I sighed into the phone. “My mother texted me again.”
The other end of the line was silent. But before I could ask if she was still there, she asked, “Have you ever considered hearing what she has to say?”
I tensed my jaw, taking a long, deep breath. “No.” The truth was, I didn’t know if Eileen really deserved it. It was always the same thing every time.
“I know it’s not what you want to hear, but maybe you should?” Her suggestion sounded more like a question.
“You’re right.” I huffed, almost regretting telling her about my mother’s illness. “It’s not what I want to hear.”
I could imagine what she looked like. She was probably biting her lip, one arm crossed over her body resting on her waist as she thought about how to respond. I’d seen it before when she was nervous and didn’t know what to say.
“What if she’s getting sober?”
The thought had crossed my mind. But it always ended in the same reality: Eileen Lawson couldn’t get sober. Kacey and Ryker had been trying to get her into a program for the last three years. And even if she went, she always relapsed. She never lasted more than two weeks sober.
“I just don’t believe that, Isa.” It pained me to say it, but my mother wasn’t like Colter. She didn’t want to get better. It felt like we had done everything we possibly could to help her, but she wouldn’t accept it. I spent the better half of my childhood trying to get her to stop drinking. To talk some sense into her, make her see that we— I was struggling.

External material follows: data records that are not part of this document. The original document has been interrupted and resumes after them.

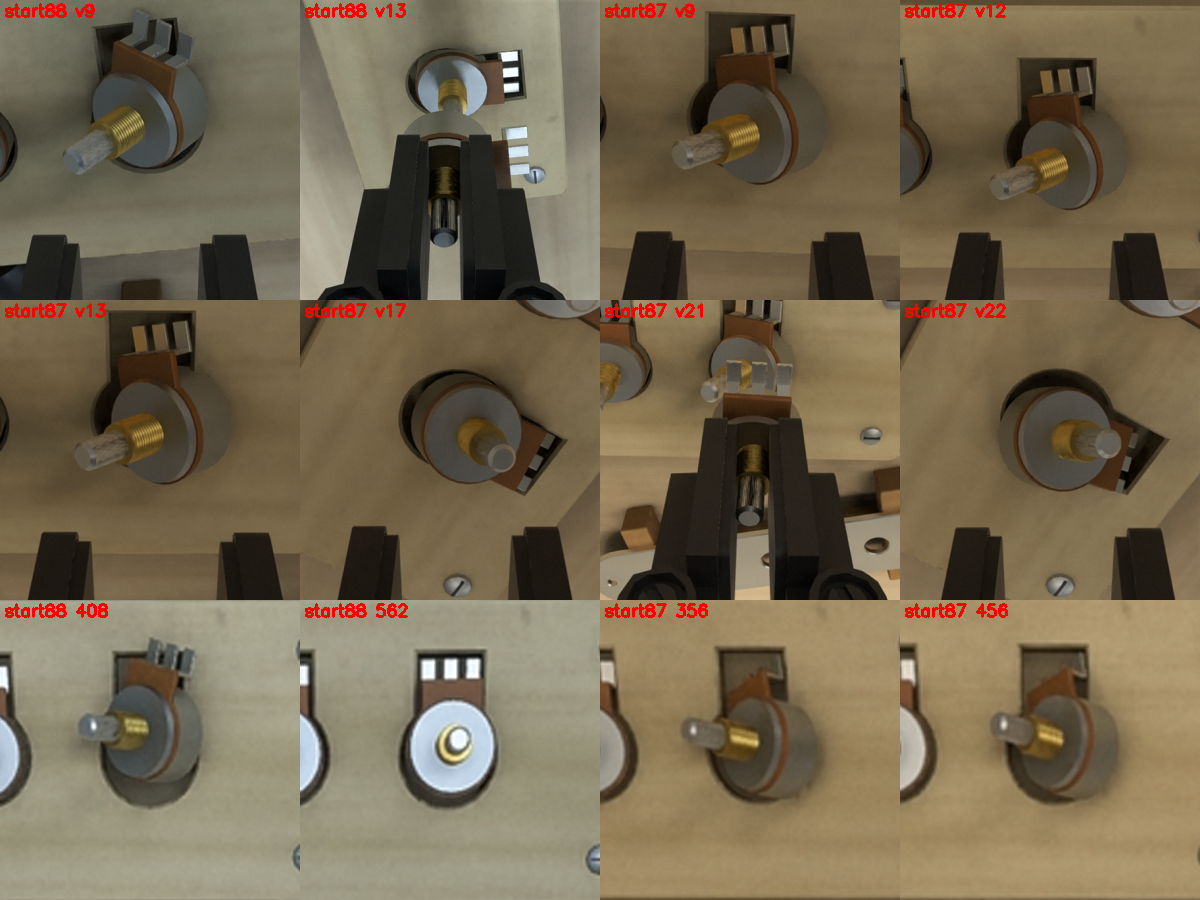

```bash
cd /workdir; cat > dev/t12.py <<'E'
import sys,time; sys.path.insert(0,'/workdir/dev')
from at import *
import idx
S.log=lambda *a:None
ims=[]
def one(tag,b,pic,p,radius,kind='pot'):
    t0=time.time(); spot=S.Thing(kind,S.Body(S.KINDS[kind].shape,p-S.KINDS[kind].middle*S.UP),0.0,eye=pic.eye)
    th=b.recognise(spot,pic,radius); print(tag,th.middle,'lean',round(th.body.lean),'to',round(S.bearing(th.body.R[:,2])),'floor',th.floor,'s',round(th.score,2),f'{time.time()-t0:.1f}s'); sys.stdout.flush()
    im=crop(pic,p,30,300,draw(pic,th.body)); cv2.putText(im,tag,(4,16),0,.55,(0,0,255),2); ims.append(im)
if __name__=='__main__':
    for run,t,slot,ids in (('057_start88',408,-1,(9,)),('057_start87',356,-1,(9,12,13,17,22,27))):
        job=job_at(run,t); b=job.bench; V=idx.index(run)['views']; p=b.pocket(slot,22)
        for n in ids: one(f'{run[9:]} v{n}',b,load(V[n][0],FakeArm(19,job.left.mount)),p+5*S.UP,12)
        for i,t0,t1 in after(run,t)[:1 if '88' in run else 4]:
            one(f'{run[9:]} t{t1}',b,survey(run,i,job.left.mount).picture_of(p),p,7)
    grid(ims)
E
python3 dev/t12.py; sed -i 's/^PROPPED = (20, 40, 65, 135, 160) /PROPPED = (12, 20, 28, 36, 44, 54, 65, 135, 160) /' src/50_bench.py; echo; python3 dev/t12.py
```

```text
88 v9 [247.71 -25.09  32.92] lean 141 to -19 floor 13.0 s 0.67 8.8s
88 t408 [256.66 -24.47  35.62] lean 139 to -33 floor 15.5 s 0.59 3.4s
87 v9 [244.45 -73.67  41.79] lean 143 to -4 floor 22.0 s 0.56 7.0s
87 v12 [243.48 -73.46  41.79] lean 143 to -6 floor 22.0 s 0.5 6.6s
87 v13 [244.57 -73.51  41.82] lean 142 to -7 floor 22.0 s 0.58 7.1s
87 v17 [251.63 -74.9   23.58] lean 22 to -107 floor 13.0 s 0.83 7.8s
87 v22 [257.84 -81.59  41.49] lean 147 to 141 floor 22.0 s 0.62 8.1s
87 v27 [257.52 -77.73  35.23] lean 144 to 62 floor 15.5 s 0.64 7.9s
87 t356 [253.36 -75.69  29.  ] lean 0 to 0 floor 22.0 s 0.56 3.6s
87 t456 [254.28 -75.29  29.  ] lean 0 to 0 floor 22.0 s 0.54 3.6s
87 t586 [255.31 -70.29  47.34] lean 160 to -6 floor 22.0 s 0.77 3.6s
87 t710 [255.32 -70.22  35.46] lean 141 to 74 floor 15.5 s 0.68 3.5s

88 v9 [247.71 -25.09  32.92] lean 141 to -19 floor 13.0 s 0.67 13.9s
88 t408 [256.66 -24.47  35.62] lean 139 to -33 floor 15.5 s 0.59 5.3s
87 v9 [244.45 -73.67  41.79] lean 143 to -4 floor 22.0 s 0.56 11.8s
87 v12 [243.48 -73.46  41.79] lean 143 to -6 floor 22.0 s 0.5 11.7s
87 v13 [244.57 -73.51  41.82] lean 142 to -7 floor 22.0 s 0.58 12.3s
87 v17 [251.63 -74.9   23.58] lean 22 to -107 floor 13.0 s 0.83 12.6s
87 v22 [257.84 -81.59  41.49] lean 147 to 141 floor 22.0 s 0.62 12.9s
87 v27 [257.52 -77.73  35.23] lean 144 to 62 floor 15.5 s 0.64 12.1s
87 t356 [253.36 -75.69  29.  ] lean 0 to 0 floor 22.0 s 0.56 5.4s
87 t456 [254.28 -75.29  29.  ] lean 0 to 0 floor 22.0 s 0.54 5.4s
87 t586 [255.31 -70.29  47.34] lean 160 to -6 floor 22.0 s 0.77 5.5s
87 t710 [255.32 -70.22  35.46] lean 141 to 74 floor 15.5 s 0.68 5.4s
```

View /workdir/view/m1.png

A sigh I probably wasn’t supposed to hear came from Isa. “I can’t pretend to understand what you’ve been through. Or what your siblings are still going through. I just want you to know you can talk to me about it. I’m not judging you or your mom.”
“I know.” I should have been happy she was there for me, was someone I could talk to. But I wasn’t, not really.
I could handle Eileen on my own; I didn’t need someone to help me with that. I’d been taking care of myself for the past fifteen years. I didn’t need anyone to take care of me when I was twelve, and I didn’t need anyone to take care of me now. Besides, knowing the full scope of my problems would only bring Isa down with me.
I didn’t need to be the one to dim her light.